Stealing vs sharing, a big difference

January 12 2008 , 3 comments

I think it’s easy enough to tell the difference. If the thing that you’re giving away belongs to you it’s sharing, if not it’s stealing.
But the file sharing era has forced us to reconsider things. We’ve become used to downloading and redistributing copyrighted content without a second thought. I’m starting to reconsider my position, though. Recently I featured a link to “free” vector icons on this blog, and one of the commenters pointed out that those icons were copyrighted and did not belong to the guy posting them. Googling a little, I found this thread that says the same thing.

Now it’s hard to know the truth in a case like this, but except if the guy spends his life designing icons just to give them away, I’m tempted to believe that he took them from somewhere else. Why should that be a problem ? We do this all the time, right ? It’s not stealing if all you’re taking is a bunch of 0s and 1s.

But when you download Spiderman 3, there’s little chance that you’re gonna pass it off as your own movie. Even if the viewers didn’t pay for the right to see the movie, at least they still know that a studio invested in it, and that actors played in it. Down the line, you might even say that by raising interested in the Spiderman brand, pirating that movie also benefited the big studios.

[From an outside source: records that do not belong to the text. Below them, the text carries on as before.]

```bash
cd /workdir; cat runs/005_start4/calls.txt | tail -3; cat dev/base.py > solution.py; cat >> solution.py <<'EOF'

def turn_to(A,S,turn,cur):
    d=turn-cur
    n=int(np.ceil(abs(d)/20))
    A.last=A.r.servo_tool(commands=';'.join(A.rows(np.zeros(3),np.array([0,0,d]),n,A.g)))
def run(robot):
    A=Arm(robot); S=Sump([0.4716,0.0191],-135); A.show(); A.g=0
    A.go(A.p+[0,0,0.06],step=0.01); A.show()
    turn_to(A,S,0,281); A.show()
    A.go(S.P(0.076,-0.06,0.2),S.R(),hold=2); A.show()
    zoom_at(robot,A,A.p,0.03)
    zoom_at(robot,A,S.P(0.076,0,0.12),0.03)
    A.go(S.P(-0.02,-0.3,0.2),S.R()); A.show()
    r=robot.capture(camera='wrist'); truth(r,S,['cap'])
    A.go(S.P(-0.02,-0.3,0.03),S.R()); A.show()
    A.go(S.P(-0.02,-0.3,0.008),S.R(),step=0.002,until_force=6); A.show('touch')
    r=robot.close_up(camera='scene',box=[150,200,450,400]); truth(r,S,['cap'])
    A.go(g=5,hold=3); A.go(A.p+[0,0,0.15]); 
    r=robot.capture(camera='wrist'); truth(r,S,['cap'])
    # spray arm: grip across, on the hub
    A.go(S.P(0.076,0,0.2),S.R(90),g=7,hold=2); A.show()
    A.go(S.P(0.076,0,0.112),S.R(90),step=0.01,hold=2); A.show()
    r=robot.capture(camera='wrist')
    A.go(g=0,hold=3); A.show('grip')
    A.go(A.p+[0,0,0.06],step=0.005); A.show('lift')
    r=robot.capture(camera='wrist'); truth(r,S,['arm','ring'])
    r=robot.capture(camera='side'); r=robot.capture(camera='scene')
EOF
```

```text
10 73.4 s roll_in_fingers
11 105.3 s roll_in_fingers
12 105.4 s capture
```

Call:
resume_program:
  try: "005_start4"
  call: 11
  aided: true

That guy provided these icons for free and didn’t link back to their creator, probably so that they would have a harder time tracing him back. That’s where you have to draw the line, because now he’s robbed them of one of the most important things in this Information Age, recognition.

I’ll end by noting that I don’t have a single proof for all the accusations in this post, but here’s my message for that site’s owner (taken from his own site): “if you are the author of any shared resource and can prove it, you can request to delete the post“.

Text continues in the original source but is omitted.